13. The non-transitory, computer-readable medium of claim 11, wherein the at least one measurable subsurface formation attribute includes at least one of gamma ray, density, or neutron porosity, and wherein the at least one interpreted subsurface attribute includes at least one of volume of shale, effective porosity, or effective water saturation.
14. The non-transitory, computer-readable medium of claim 11, wherein the at least one interpreted log machine-learning model comprises a first percentile machine-learning model, a second percentile machine-learning model, and a third percentile machine-learning model.
15. The non-transitory, computer-readable medium of claim 11, wherein the pay zone probability machine-learning model comprises at least one of a binary cutoff machine-learning model or a fuzzy cutoff machine-learning model.
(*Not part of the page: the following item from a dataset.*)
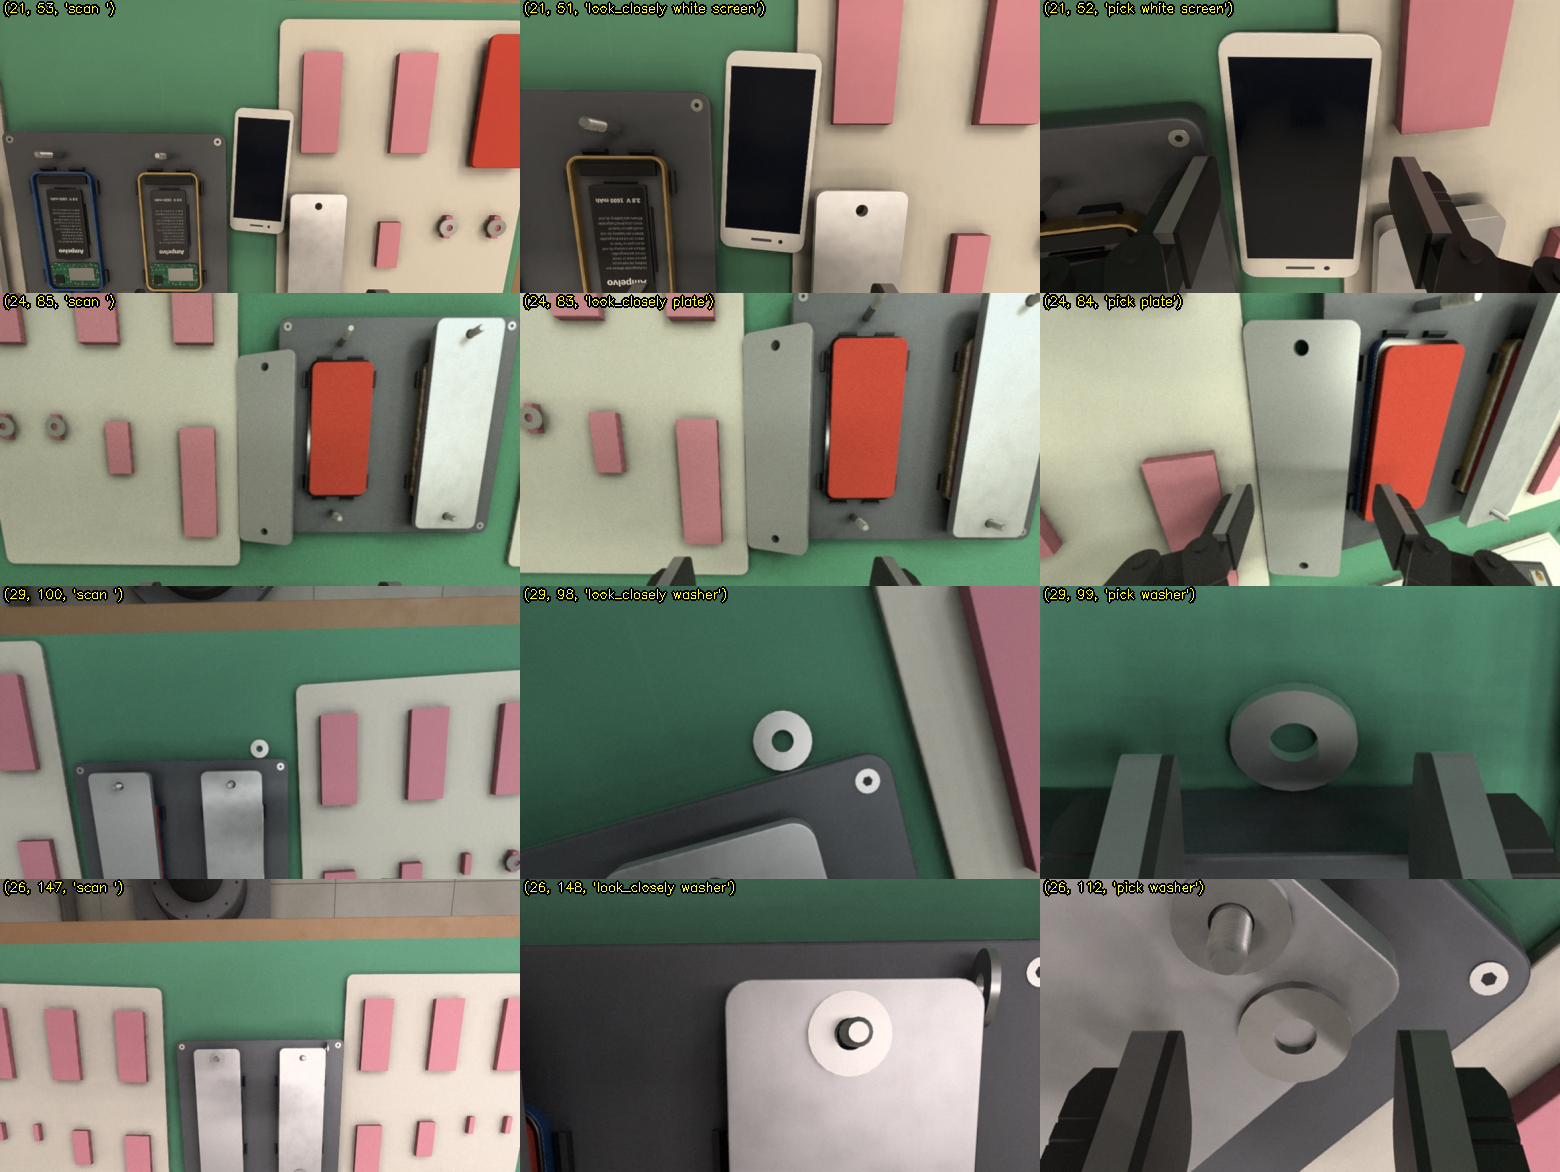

16. The non-transitory, computer-readable medium of claim 11, wherein a wellbore operation is modified based on the pay probability for the zone.
17. A system comprising:
a processor; and
a computer-readable medium having instructions stored thereon that are executable by the processor, the instructions including,
instructions to obtain well logs for at least one measurable subsurface formation attribute of a subsurface formation into which a wellbore is formed; and
instructions to perform a multi-stage operation to predict a pay probability for a zone in the subsurface formation that defines a likelihood that the zone includes hydrocarbons that are commercially viable for recovery, wherein the instructions to perform the multi-stage operation comprises,
instructions to predict, via at least one interpreted log machine-learning model using the well logs as inputs, interpreted logs of at least one interpreted subsurface attribute at corresponding depths of the wellbore; and
instructions to predict, via a pay zone probability machine-learning model using the interpreted logs as inputs, the pay probability for the zone.
18. The system of claim 17,
wherein instructions to perform the multi-stage operation comprise instructions to determine an uncertainty for at least one of the interpreted logs and
wherein instructions to predict the pay probability comprise instructions to predict, via the pay zone probability machine-learning model using the interpreted logs and the uncertainty for the at least one of the interpreted logs as inputs, the pay probability for the zone.
19. The system of claim 17, wherein the at least one measurable subsurface formation attribute includes at least one of gamma ray, density, or neutron porosity, and wherein the at least one interpreted subsurface attribute includes at least one of volume of shale, effective porosity, or effective water saturation.
20. The system of claim 17, wherein a wellbore operation is modified based on the pay probability for the zone.